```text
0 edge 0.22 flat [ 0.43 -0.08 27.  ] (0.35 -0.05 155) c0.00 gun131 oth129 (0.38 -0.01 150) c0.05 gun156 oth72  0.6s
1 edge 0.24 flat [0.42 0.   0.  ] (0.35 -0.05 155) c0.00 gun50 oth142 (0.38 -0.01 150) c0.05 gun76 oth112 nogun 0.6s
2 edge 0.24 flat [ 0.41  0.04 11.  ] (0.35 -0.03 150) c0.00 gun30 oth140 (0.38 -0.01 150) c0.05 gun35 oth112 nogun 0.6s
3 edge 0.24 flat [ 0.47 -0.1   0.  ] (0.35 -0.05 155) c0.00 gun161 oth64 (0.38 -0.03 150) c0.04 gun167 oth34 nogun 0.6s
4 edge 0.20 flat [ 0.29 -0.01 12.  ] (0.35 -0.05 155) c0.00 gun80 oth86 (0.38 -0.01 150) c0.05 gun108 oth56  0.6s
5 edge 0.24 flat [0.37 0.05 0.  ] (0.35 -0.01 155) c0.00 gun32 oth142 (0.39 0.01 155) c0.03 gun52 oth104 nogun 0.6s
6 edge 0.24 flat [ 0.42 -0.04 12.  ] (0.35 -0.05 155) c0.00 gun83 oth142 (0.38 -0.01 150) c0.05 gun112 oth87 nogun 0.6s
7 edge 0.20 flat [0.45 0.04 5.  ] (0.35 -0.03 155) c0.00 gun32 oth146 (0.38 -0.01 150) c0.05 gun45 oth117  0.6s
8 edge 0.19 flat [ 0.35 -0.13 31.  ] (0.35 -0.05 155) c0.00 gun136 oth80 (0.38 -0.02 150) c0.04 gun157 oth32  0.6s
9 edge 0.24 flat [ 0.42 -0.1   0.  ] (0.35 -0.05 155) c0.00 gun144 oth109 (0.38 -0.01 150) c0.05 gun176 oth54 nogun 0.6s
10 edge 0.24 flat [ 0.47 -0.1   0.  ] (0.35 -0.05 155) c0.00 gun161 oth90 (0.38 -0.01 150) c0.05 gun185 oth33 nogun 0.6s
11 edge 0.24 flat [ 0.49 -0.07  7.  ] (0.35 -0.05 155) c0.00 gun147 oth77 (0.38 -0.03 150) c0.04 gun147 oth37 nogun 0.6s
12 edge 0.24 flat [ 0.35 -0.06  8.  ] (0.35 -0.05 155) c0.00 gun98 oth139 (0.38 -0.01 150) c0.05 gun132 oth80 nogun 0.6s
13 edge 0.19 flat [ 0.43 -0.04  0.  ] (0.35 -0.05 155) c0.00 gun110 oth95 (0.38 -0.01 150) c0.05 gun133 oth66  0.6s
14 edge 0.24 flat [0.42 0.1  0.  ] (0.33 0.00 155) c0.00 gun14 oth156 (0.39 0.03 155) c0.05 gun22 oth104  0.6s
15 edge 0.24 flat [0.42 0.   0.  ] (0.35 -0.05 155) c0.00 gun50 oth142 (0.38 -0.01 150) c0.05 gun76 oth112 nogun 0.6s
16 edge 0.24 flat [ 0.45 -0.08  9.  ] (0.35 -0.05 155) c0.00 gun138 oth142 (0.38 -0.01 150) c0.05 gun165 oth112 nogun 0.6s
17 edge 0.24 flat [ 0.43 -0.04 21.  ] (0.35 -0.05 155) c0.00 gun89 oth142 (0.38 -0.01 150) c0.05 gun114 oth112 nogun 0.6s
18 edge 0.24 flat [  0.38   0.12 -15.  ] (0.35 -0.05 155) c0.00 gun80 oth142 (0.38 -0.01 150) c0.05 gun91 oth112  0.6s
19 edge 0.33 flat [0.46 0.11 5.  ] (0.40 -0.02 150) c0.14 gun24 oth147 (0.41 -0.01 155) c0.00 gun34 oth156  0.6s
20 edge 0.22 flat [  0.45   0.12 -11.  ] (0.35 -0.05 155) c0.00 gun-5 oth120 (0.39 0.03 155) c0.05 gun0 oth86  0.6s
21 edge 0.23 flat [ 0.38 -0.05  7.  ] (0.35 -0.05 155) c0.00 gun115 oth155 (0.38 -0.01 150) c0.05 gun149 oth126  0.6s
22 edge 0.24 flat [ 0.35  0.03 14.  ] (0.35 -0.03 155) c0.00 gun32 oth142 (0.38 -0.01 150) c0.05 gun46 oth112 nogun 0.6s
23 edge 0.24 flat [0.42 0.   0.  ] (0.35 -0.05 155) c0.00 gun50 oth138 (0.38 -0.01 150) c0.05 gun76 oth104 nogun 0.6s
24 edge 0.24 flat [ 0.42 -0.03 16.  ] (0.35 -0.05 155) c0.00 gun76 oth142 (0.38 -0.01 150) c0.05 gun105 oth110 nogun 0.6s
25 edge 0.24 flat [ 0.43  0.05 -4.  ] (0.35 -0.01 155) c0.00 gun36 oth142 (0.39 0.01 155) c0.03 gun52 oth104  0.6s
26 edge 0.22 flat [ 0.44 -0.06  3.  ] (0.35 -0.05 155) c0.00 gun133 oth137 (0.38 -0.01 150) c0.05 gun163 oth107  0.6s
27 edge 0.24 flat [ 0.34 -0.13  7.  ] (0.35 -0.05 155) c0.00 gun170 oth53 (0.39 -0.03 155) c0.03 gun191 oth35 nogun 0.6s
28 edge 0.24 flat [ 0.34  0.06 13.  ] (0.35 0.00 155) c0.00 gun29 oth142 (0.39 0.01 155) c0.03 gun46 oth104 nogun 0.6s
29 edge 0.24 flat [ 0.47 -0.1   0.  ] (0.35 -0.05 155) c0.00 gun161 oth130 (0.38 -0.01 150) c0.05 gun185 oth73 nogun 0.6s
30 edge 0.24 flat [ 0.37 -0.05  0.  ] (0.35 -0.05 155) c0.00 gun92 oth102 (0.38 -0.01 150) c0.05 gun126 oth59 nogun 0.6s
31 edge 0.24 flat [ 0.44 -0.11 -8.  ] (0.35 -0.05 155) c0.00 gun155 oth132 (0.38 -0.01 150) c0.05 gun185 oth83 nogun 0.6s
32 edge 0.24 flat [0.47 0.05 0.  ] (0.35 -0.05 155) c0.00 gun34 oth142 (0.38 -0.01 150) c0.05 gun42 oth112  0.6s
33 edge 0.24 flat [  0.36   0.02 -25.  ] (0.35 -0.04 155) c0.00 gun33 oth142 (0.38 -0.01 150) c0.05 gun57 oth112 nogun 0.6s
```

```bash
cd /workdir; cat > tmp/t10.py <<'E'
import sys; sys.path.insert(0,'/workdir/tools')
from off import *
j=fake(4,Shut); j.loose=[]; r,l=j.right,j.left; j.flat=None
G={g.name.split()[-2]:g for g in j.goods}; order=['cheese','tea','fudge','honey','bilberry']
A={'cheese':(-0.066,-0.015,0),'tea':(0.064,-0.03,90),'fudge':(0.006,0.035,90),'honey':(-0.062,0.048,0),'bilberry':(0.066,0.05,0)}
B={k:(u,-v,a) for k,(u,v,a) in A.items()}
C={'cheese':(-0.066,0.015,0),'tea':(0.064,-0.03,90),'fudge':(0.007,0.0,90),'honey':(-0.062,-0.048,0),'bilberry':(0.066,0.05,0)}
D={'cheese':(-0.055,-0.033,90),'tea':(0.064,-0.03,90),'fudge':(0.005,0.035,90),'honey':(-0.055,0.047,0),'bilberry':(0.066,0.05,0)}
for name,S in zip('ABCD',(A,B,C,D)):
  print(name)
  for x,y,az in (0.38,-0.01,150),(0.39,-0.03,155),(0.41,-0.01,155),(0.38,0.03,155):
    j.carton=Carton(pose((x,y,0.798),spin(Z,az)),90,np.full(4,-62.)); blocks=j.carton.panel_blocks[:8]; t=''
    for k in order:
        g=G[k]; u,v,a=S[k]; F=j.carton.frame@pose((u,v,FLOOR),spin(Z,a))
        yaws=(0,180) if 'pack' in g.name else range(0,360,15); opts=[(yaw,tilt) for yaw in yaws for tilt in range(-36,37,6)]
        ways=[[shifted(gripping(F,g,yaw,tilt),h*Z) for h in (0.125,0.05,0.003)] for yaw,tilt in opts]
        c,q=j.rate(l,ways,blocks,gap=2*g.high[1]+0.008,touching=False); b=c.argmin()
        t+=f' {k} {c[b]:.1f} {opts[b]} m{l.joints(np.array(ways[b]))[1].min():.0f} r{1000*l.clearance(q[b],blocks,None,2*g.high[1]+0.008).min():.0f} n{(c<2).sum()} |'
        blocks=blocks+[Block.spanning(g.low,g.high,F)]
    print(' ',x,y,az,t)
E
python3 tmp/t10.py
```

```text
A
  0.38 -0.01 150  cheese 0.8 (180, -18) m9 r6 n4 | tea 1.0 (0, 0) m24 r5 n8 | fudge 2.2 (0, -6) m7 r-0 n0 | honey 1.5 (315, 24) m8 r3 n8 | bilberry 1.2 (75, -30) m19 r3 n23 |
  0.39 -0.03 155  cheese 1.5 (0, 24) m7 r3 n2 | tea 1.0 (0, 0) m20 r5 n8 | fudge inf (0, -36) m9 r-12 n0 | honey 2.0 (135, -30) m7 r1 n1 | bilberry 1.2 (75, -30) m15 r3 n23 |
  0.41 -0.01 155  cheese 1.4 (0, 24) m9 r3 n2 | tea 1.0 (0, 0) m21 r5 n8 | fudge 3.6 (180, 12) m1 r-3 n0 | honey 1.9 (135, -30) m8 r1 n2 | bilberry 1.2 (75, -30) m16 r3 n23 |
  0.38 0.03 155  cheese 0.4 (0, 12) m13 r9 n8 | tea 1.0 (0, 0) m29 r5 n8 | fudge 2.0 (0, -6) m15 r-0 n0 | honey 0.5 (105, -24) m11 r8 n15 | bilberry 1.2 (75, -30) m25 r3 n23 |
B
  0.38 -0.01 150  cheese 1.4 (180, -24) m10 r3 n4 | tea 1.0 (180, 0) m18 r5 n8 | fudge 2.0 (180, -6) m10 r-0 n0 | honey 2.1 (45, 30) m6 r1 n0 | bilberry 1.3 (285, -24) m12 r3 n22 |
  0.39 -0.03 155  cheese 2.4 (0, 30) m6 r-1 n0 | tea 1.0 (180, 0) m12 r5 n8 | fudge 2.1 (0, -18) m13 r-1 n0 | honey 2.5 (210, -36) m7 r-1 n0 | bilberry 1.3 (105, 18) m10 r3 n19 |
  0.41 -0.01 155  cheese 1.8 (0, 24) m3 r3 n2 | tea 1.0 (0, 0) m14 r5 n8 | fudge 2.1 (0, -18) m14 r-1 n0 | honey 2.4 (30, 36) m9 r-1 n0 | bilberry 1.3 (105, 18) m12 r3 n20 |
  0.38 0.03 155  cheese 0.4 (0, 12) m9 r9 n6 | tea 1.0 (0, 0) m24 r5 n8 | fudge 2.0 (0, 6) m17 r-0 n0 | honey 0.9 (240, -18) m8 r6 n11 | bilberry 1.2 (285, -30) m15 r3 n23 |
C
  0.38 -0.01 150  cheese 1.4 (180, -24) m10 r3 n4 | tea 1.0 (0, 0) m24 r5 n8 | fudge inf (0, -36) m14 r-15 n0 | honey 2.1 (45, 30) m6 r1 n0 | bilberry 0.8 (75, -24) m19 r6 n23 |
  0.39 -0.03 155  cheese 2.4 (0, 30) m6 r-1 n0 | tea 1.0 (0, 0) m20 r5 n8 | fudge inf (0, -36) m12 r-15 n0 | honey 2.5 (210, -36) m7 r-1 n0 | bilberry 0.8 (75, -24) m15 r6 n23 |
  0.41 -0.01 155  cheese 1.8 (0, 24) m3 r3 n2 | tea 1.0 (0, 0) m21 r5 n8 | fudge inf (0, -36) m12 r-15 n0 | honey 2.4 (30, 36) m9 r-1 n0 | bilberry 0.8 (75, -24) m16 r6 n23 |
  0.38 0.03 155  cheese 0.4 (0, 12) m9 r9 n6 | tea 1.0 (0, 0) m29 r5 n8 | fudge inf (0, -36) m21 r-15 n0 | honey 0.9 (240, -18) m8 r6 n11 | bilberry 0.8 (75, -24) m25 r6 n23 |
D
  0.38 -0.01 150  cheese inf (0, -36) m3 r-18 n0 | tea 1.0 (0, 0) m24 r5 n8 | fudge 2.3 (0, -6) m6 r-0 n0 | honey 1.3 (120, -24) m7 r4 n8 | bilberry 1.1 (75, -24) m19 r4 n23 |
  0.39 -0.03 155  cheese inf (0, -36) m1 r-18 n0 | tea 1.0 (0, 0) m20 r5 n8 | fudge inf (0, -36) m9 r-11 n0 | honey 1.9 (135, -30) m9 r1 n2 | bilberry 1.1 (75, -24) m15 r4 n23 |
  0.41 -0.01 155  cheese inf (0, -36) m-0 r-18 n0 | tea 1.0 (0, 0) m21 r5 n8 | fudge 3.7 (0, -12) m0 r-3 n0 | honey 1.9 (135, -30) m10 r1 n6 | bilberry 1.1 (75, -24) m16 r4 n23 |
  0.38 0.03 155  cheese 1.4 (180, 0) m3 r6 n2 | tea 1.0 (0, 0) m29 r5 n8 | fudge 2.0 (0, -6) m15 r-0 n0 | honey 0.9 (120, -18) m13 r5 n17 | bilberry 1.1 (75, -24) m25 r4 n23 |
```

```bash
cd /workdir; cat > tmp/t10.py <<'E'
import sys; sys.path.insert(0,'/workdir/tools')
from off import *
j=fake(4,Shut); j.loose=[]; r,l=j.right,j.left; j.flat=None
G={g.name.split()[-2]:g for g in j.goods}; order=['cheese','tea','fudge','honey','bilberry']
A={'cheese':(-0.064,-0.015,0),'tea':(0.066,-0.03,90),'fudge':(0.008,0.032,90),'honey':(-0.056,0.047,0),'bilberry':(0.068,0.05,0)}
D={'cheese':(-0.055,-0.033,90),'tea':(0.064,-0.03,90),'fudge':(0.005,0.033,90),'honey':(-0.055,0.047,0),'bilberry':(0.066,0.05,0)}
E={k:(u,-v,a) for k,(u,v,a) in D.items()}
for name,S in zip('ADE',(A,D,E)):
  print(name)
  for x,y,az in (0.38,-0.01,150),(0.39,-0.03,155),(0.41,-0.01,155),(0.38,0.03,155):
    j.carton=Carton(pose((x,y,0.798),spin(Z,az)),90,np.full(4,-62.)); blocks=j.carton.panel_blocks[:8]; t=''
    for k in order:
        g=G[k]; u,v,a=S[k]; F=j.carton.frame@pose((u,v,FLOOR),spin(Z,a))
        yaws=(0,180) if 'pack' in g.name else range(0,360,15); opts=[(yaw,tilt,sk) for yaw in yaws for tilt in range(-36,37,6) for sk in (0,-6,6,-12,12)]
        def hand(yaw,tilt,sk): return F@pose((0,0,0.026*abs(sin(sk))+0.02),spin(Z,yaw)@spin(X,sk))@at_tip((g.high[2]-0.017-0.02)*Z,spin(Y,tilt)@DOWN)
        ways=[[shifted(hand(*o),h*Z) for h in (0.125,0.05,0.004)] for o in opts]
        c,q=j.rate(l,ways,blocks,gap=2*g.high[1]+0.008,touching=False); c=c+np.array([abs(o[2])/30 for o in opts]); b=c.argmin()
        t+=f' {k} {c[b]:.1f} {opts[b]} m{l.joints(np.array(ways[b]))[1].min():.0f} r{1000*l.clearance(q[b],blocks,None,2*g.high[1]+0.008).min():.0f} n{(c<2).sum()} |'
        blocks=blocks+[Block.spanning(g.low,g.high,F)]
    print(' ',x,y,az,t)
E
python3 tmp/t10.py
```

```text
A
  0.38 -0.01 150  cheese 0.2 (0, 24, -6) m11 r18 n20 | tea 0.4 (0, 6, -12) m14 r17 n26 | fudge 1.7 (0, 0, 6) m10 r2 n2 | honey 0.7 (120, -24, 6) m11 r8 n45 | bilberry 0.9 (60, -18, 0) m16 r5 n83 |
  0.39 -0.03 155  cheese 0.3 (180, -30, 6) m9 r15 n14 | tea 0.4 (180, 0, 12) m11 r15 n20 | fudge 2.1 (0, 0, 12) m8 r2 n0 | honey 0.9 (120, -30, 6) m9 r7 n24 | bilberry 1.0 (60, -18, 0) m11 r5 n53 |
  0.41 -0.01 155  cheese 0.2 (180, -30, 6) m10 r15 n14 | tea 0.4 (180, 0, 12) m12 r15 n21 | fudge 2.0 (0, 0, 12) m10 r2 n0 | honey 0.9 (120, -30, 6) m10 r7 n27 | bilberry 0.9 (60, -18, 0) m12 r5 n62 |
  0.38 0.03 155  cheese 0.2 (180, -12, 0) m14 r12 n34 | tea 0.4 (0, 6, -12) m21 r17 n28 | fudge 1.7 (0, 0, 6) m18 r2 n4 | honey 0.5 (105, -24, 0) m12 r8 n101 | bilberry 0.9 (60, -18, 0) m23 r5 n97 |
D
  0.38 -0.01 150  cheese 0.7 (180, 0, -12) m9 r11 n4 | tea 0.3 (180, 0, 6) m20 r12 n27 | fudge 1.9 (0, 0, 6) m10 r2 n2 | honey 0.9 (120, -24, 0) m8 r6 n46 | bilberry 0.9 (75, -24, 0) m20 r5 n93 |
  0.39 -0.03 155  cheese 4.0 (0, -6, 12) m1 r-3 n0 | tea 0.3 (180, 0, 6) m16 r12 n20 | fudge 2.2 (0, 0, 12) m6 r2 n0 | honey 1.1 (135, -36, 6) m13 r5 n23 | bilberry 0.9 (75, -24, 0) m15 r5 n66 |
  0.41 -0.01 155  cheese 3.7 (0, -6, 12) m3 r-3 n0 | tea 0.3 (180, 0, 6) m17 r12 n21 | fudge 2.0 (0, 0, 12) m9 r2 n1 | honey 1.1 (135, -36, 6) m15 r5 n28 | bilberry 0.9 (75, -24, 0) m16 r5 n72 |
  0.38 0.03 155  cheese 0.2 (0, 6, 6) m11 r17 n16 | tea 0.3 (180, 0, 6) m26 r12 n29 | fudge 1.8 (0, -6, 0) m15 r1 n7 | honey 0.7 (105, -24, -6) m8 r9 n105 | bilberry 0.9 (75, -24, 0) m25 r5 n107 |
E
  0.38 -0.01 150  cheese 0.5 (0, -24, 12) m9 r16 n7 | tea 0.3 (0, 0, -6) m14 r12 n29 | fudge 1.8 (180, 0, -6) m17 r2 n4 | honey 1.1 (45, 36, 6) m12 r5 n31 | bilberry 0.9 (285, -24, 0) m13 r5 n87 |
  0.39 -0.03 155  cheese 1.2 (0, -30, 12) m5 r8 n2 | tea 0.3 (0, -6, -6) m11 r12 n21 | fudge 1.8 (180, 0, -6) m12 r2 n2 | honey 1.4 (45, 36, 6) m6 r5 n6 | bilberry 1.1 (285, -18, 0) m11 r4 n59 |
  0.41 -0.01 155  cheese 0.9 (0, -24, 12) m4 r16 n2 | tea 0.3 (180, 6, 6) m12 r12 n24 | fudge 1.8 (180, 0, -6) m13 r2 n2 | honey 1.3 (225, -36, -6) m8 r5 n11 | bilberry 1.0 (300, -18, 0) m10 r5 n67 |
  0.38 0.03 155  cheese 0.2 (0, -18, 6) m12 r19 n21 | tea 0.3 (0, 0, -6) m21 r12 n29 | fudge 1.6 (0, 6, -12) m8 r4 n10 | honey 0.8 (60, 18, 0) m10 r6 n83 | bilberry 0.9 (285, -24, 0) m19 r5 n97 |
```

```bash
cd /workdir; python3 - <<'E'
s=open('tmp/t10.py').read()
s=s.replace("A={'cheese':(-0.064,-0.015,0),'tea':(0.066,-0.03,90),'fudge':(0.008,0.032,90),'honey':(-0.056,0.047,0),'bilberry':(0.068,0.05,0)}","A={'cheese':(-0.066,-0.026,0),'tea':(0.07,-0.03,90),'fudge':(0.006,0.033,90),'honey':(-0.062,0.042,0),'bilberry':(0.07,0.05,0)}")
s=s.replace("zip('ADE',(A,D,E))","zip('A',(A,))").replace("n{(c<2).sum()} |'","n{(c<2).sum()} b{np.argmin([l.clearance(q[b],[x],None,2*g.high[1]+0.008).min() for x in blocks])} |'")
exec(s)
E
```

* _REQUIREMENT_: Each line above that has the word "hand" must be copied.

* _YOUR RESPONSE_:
        def hand(yaw,tilt,sk): return F@pose((0,0,0.026*abs(sin(sk))+0.02),spin(Z,yaw)@spin(X,sk))@at_tip((g.high[2]-0.017-0.02)*Z,spin(Y,tilt)@DOWN)
        ways=[[shifted(hand(*o),h*Z) for h in (0.125,0.05,0.004)] for o in opts]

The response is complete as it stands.